Mr Nishimuro - chairman of Toshiba, the diversified electronics company -
said in an interview that recent initiatives from the government to
encourage foreign direct investment could take Japanese companies only part
of the way to recovery.
"We cannot wait for the government to do something for us. We are the ones
in charge of making changes, making the company more effective, more agile
and competitive. That is our responsibility," he said.
His comments were made days before a government-sponsored panel is to
propose an action plan to Junichiro Koizumi, prime minister, discussing how
to achieve a pledge he made in his last policy address to double foreign
direct investment in Japan in the next five years.
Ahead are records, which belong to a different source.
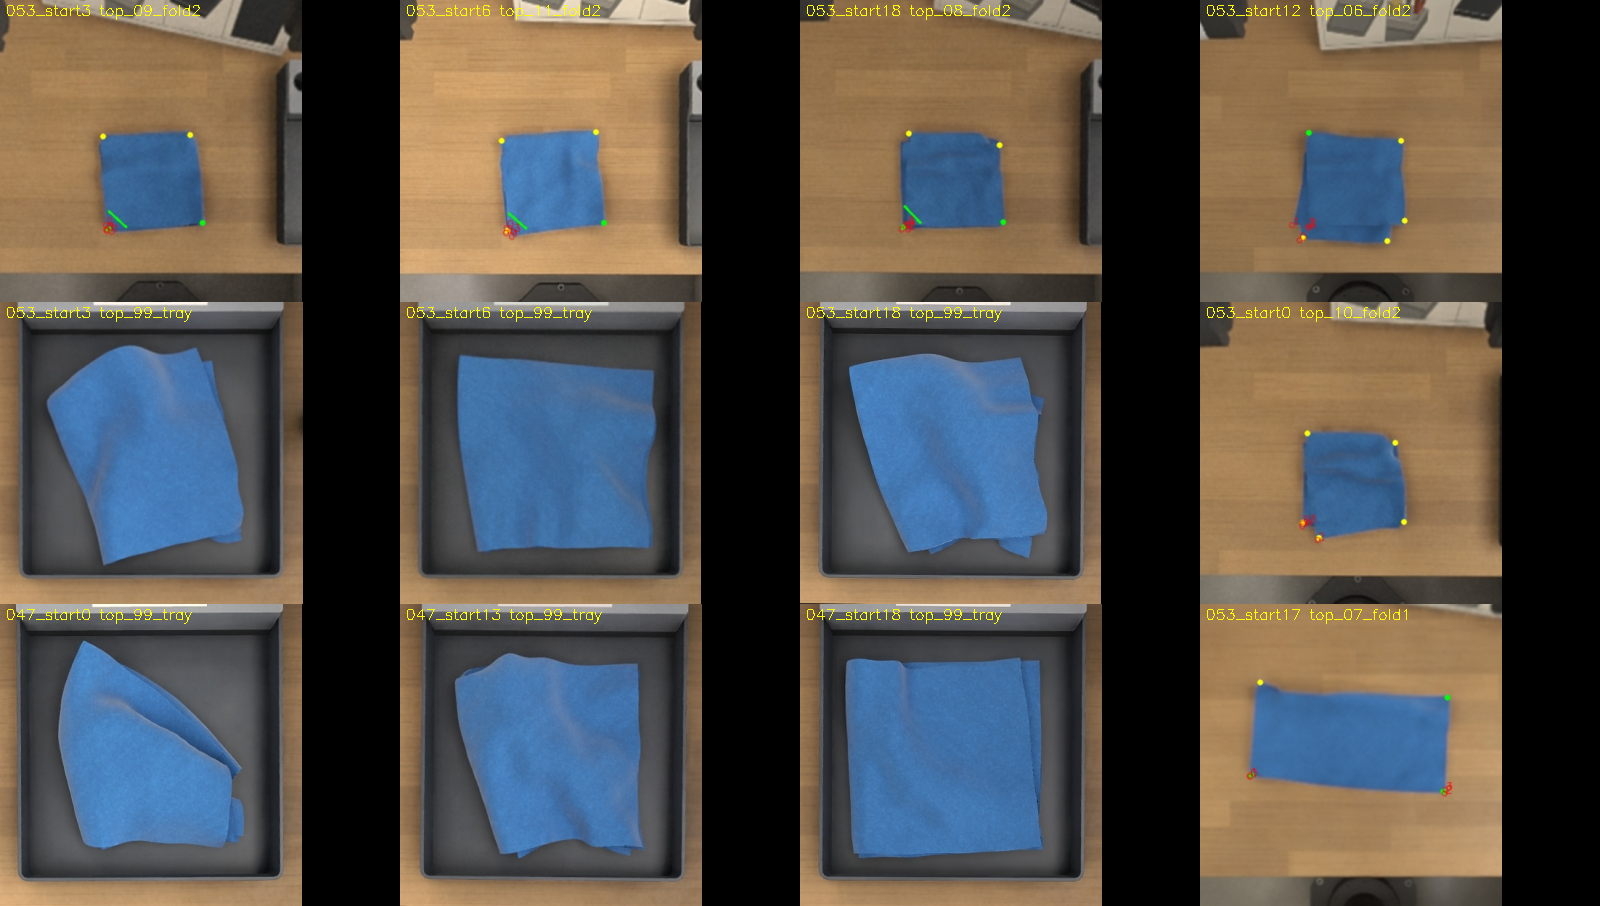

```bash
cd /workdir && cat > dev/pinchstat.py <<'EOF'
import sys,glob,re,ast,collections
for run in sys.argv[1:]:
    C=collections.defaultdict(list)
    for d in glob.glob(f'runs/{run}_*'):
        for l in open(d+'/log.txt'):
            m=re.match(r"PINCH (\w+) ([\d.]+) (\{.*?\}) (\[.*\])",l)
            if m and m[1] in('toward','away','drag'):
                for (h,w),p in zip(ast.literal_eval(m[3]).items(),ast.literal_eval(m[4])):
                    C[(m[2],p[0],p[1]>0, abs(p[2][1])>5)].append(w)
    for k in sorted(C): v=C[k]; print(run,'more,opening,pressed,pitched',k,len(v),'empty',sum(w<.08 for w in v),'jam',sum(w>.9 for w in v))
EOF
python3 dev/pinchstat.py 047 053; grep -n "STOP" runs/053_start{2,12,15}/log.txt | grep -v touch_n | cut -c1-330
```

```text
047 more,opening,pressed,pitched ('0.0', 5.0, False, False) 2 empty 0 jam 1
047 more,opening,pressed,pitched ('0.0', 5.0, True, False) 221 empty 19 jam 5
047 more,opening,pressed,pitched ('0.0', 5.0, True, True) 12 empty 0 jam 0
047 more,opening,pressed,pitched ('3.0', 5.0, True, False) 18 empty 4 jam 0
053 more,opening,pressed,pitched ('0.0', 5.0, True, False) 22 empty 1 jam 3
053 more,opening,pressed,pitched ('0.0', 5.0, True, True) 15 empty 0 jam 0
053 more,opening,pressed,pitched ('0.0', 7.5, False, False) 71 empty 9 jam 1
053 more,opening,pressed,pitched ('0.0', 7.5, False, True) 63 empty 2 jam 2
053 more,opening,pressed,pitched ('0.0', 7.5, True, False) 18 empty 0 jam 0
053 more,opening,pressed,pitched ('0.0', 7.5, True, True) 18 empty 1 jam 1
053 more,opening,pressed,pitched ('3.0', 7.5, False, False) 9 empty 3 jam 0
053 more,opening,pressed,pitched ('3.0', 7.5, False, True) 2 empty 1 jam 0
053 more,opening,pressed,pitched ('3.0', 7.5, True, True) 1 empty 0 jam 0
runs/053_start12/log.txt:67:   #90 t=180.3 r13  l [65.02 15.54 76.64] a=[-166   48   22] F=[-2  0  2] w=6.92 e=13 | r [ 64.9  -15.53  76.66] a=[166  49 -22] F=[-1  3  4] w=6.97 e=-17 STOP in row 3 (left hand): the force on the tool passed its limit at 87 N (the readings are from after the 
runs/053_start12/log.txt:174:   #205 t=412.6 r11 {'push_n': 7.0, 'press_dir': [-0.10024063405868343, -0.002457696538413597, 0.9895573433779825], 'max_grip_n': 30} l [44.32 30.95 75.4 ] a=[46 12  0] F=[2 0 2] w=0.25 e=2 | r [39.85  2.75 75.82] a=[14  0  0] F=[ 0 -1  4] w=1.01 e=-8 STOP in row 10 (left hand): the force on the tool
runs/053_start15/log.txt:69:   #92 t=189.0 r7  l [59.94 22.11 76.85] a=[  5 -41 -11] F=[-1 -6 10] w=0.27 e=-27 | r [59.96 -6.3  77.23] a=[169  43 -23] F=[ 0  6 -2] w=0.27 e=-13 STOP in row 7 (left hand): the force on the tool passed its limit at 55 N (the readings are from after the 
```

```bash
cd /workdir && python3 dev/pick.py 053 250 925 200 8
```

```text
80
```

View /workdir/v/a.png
"The goal is achievable," said Mr Nishimuro. "The current rate of FDI in
Japan is only 1.2 per cent of gross domestic product compared with between
20 and 40 per cent in European countries and the US. The target is only 2.6
per cent of GDP - this is not an astronomical figure."
The Japan Investment Council proposals are understood to focus on how to
overcome a fear of foreign capital prevalent among many Japanese companies
that foreign companies are "vultures" interested only in quick profit.
These fears have been stoked by certain politicians and bureaucrats,
primarily because they think the introduction of foreign managers would run
roughshod over their vested interests that guarantee them money and votes.
Perceptions of foreign capital as "vulture money" form part of a series of
invisible cultural barriers to FDI in Japan that have discouraged potential
investors from entering the country and forced them to seek opportunities
elsewhere.
According to research from the United Nations Conference of Trade and
Development (Unctad), China was the largest recipient of FDI in 2002 for the
first time, topping the long-time leader, the US.
Unctad forecasts FDI in China (excluding Hong Kong) will rise to over $50bn
(?45bn, £31bn) as a result of domestic economic liberalisation and
industrial reorganisation stemming from its entry into the World Trade
Organisation at the end of last year.
Mr Nishimuro said: "The FDI that will come to Japan will be in the form of
M&A. If you go to anyone outside Japan and ask them to come to Japan and . .
open a huge manufacturing facility, it is just a dream."